The former Ranger takes Andúril, clutches the sword to his chest, and steps into the gaze of the Palantír. Sauron’s eye turns to him, his attention on this man who would claim the throne of Gondor. Aragorn attires himself in Gondorian armor, the White Tree proudly upon his chest, and leads the Army of the West towards the Black Gate. The Realm of Gondor sounds determinedly in Mankind’s brassy voice. Upon its last pitch it is chased by the Rohan Fanfare, both kingdoms now united.

Éowyn and Faramir watch from a high courtyard. The ancient tones of the wood flute, like the pan flute before it, express the ancient wisdom of Gondor. Gondor knows war as the gateway to peace, sorrows as the steppingstones on the road to joy. Éowyn and Faramir clasp hands. Norwegian singer, Sissel, sings “Asëa Aranion,” which blossoms, like their love, over poignant strings and female chorus, decorated by cor anglais and French horn.

“Asëa Aranion,” which uses text from “The Grace of the Valar,” was originally written for the film’s Houses of Healing sequence. After “Arwen’s Song” was placed there, Shore engaged Sissel to perform “Asëa Aranion” for the film’s Fan Scroll suite.

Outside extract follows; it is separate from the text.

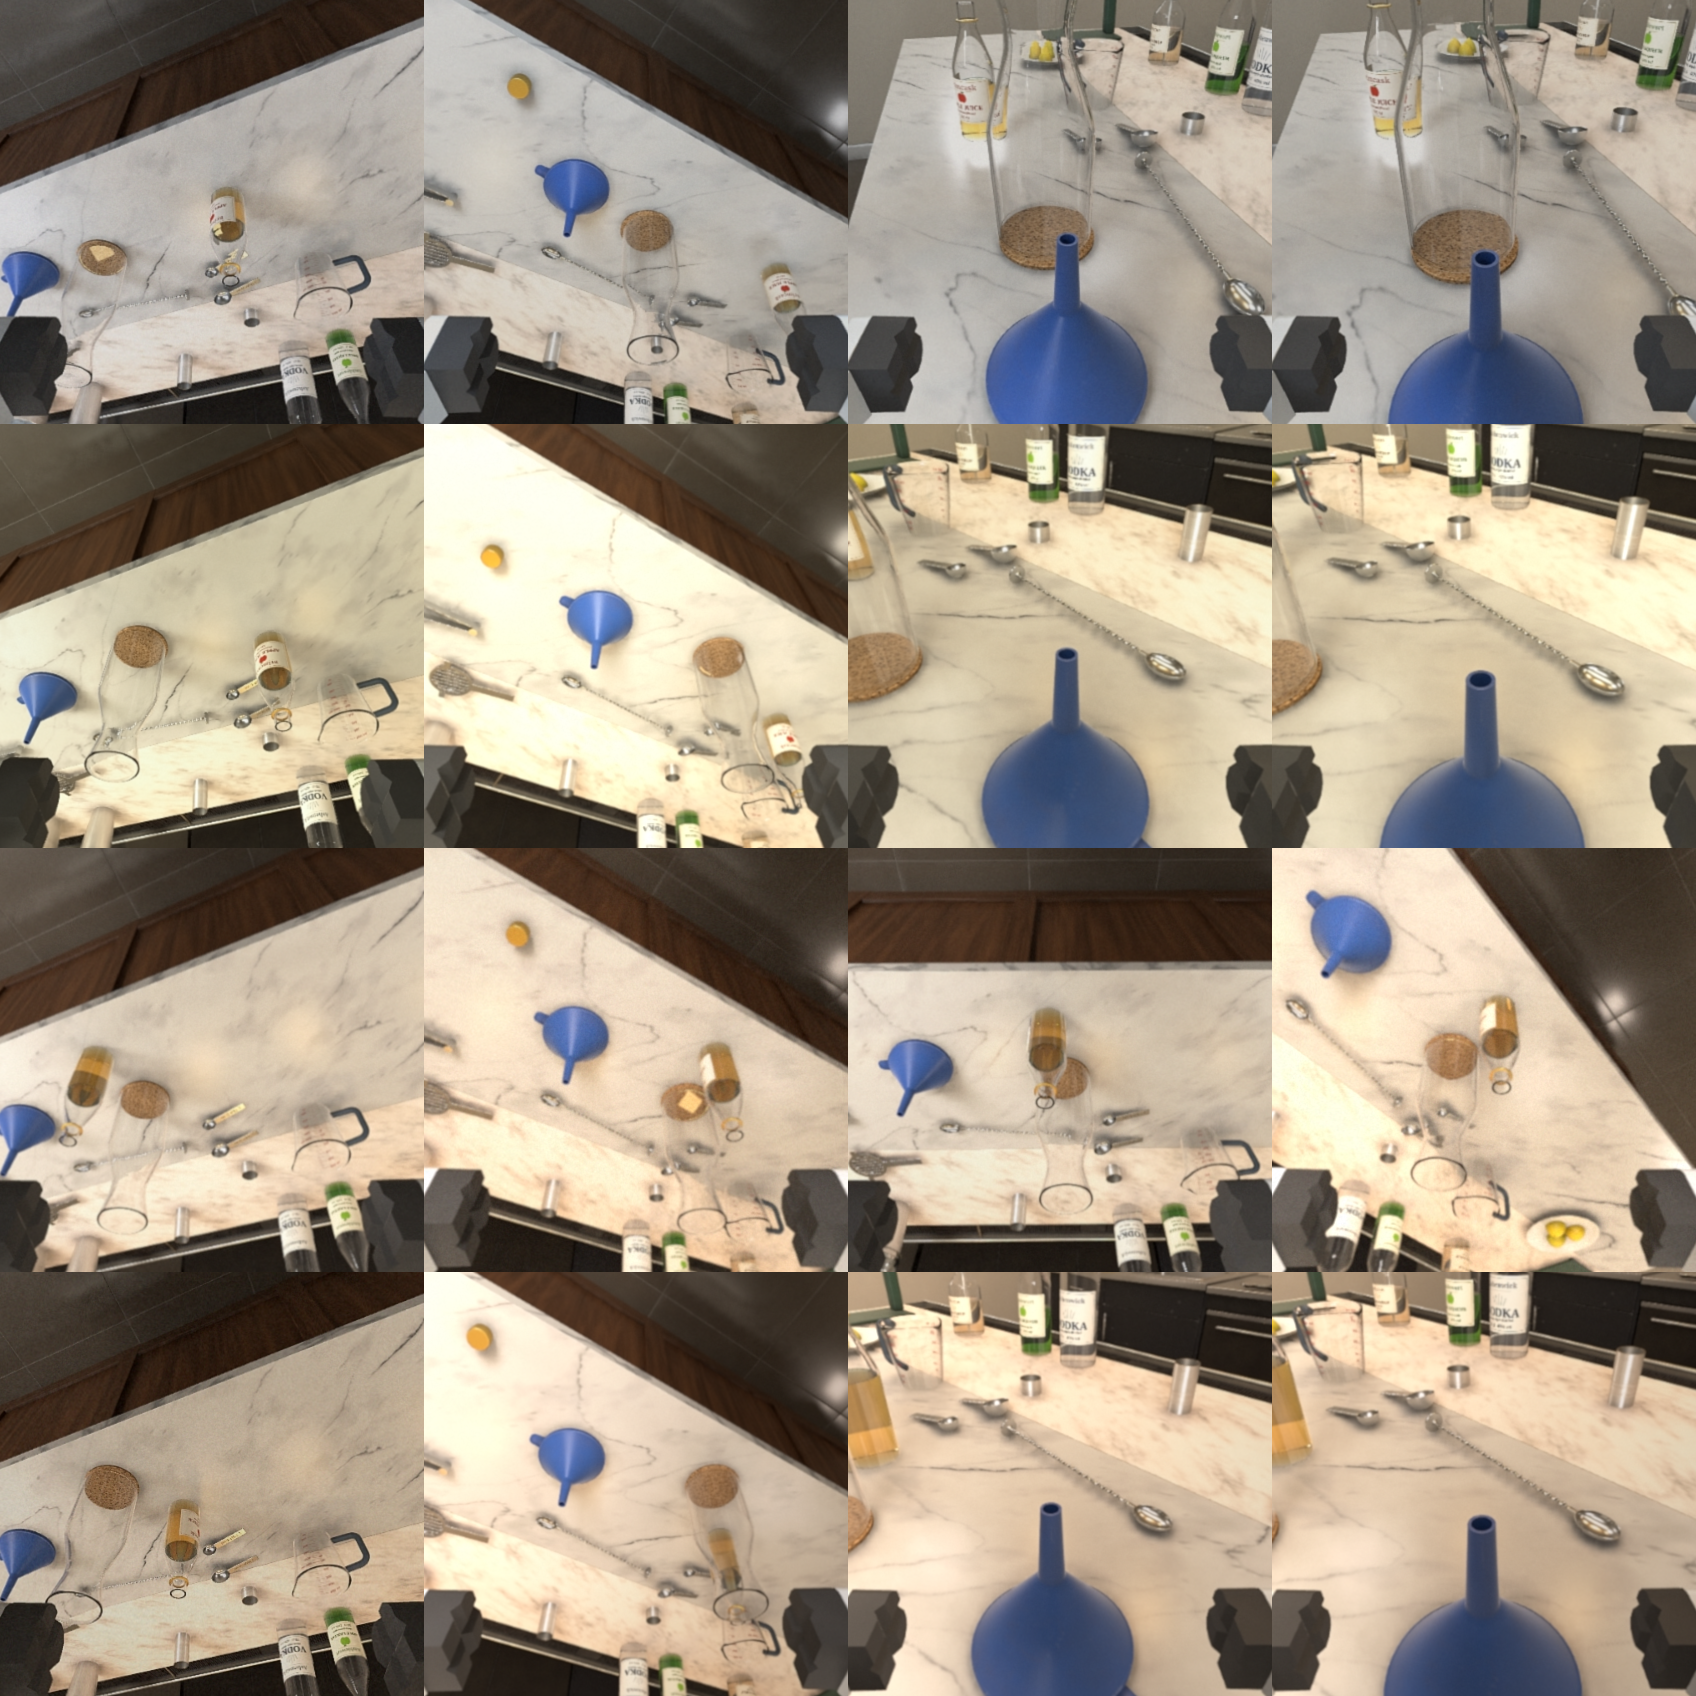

It appears here, in the Complete Recordings, to represent the burgeoning love between Éowyn and Faramir.

Text by Fran Walsh
Sindarin Translation by David Salo
Immen dúath caeda | Shadow lies between us
Sui tollech, tami gwannathach omen | as you came, so you shall leave from us
Lû ah alagos gwinnatha bain | Time and storm shall scatter all things
Boe naer gwannathach, annant uich ben-estel | Sorrowing you must go, and yet you are not without hope
An uich gwennen na ringyrn e-mbar han | For you are not bound to the circles of this world
Uich gwennen na ‘wanath a na dhín. | You are not bound to loss and to silence

© The Annotated Score (The Music of The Lord of the Rings Films)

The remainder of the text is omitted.